Dog’s Wagging Tail

My dog, Churchill Graham, a mixture of Dalmatian labradors, regularly stirs. I am fascinated when I watch and listen to Churchill Graham’s tail wag against the wall, on the carpet, on the bed, on the furniture and wherever it is! He wags his tail in response to eavesdropping, shouting his name; heard courtesy of his adoptive dog sister; and other daily disturbances. For Churchill Graham, the movement is a knock, a knock, a knock, a knock, a knock, a knock… against all solid, with naturally powerful body movement, best known for the breed of Labrador Retriever.

I have often wondered … Why do dogs wag their tails? Why is Churchill Graham moving so fast and with so much exercise?

A popular story says that dogs wag their tails out of kindness. Another reason for the excitement is the submissive behavior of the prelude, especially in relation to the older member of the dog pack.

However, I have found that the phenomenon of wagging is caused by the general emotional state of dogs. This state is in a “state of conflict.” When this condition is felt, the dog feels that it is pulled in two directions at the same time. He wants to go forward and at the same time leave. Consequently, the dog’s back-and-forth movement or thrust and pushing the dog forward, but at the same time makes it hold back. It is strange that the urge to escape arises automatically and is caused by fear. But the desire to stay dog harder. This cross-emotional energy accumulates in the physical body of the dog.

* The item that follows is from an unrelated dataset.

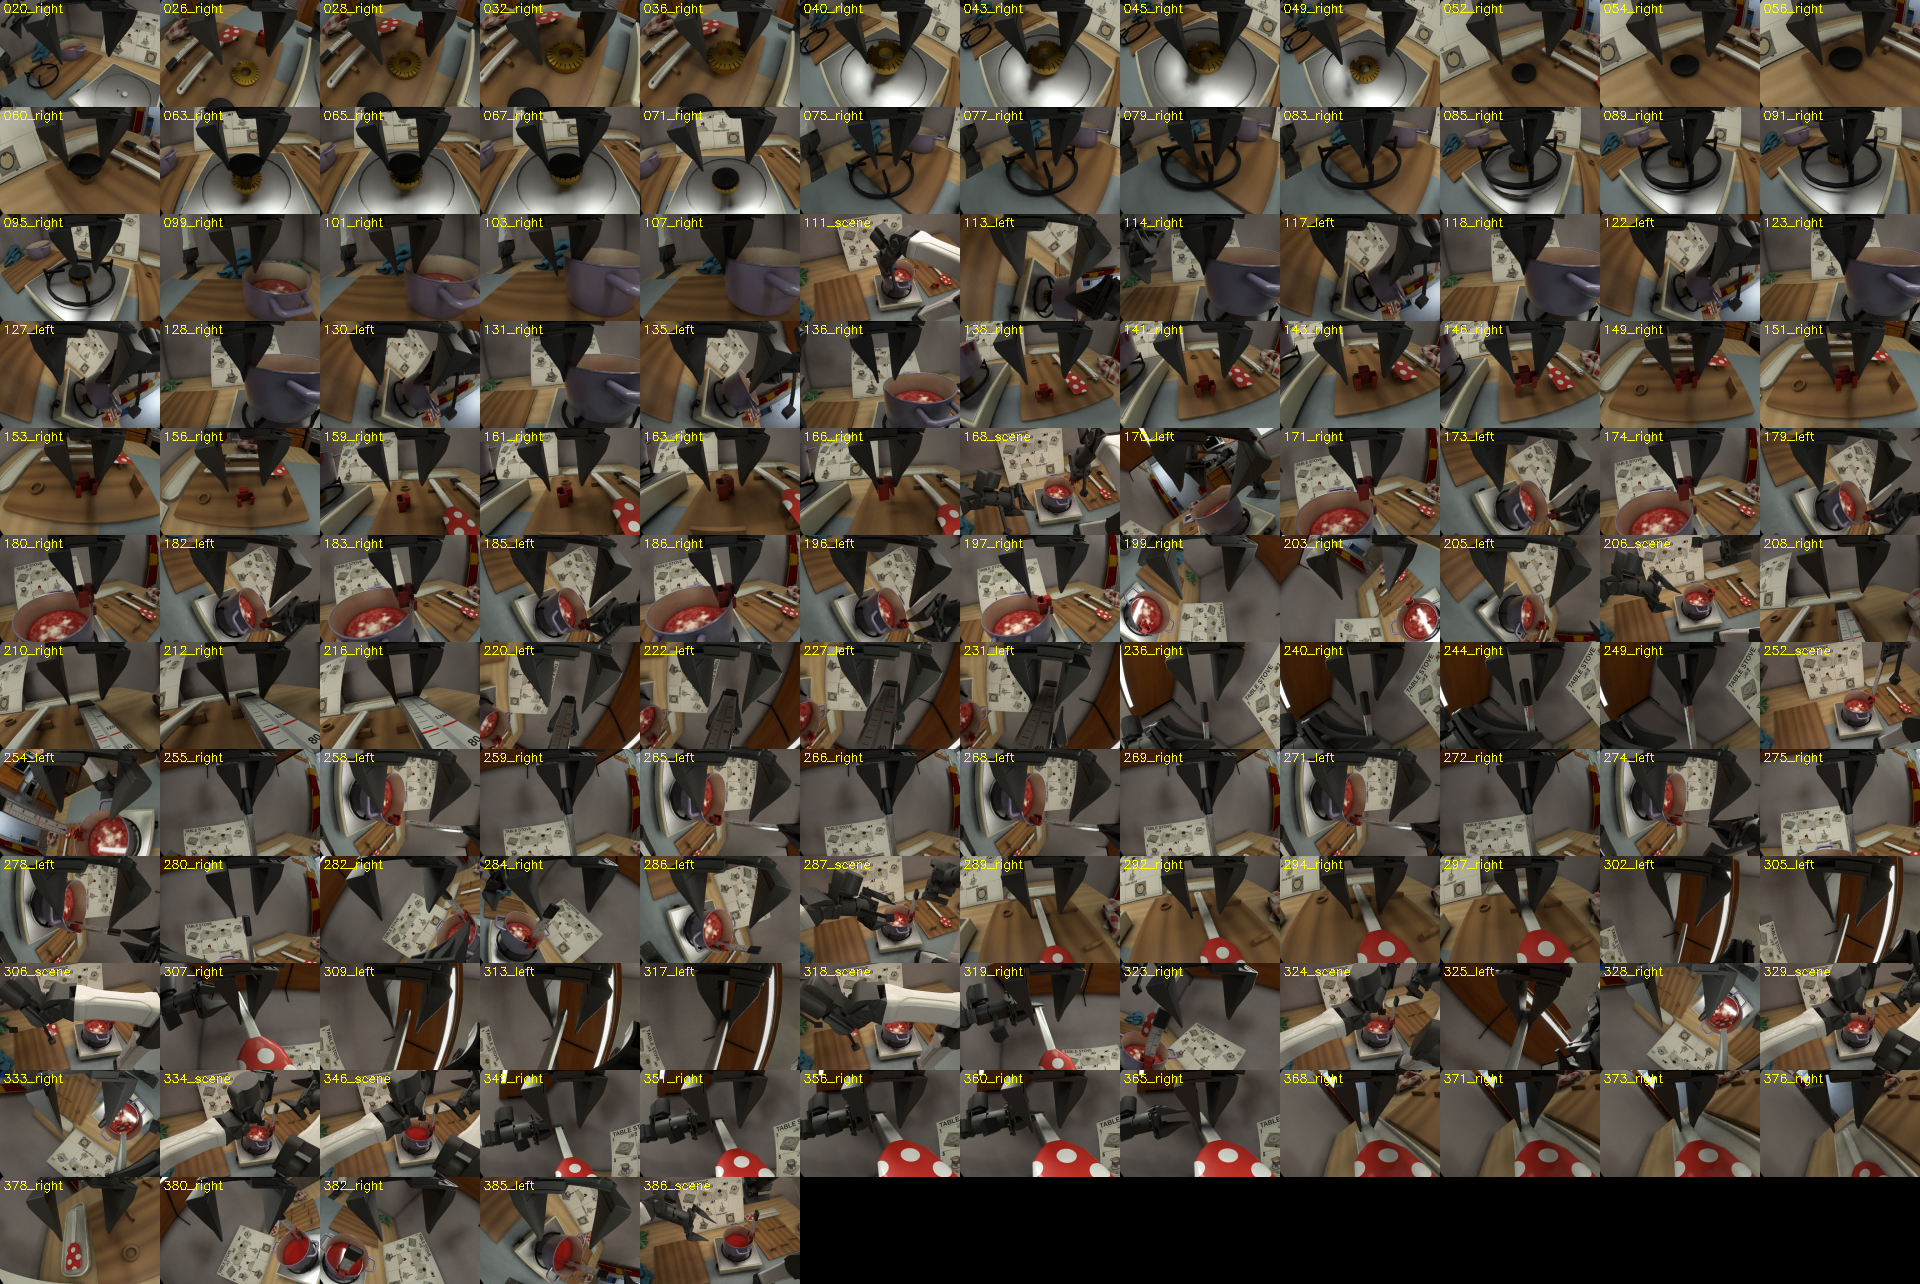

Its inherent rhythmic movement, consisting of pulling and pushing the dog back and forth, and forcing the dog to restrain, is a state of “conflict attraction”, which is why dogs wag their tail.

But where does the conflict come from? It’s similar to Einstein’s formula E q MC2;. An abbreviation for science that the energy in matter is equal to the mass in grams multiplied by a square of light speed in centimeters per second. This explains why electrons weigh more during movement than at rest. This is why vibrations in the dog’s body interact with so much moving energy, with more energy than the body can process at this time… This wagging tail is the body’s physiological response to the release of excess energy!

Looking at Churchill Graham now, I not only see his tail wagging, but his body moves with a certain impulse.

This science of behavior seems like a confusing sketch of energy keys, but the hallmark of anxiety is the body language that we all perceive from our dogs daily, and now that these causes have been revealed, I want to share it.

Author Judith Katherine Lam is a certified canine massage therapist sponsored by Canine Visions for a healthy dog. Other companies include: Canine Visions Cooking For Dog, Canine Visions Maui Dog News, Canine Visions Healthy Dog, Canine Visions Public Relations, Canine Visions Concierge
Public relations and marketing is Ms. Lam’s first professional career to continue this business. Dogs of all breeds are the passion of Judith Katherine, who has been with Judith Katherine for a long time, and recently she became a specialist in dog health … smart move, because dogs always give unconditional love, loyalty and “hugs.” People are more complicated, but, again, that’s what makes the world spin.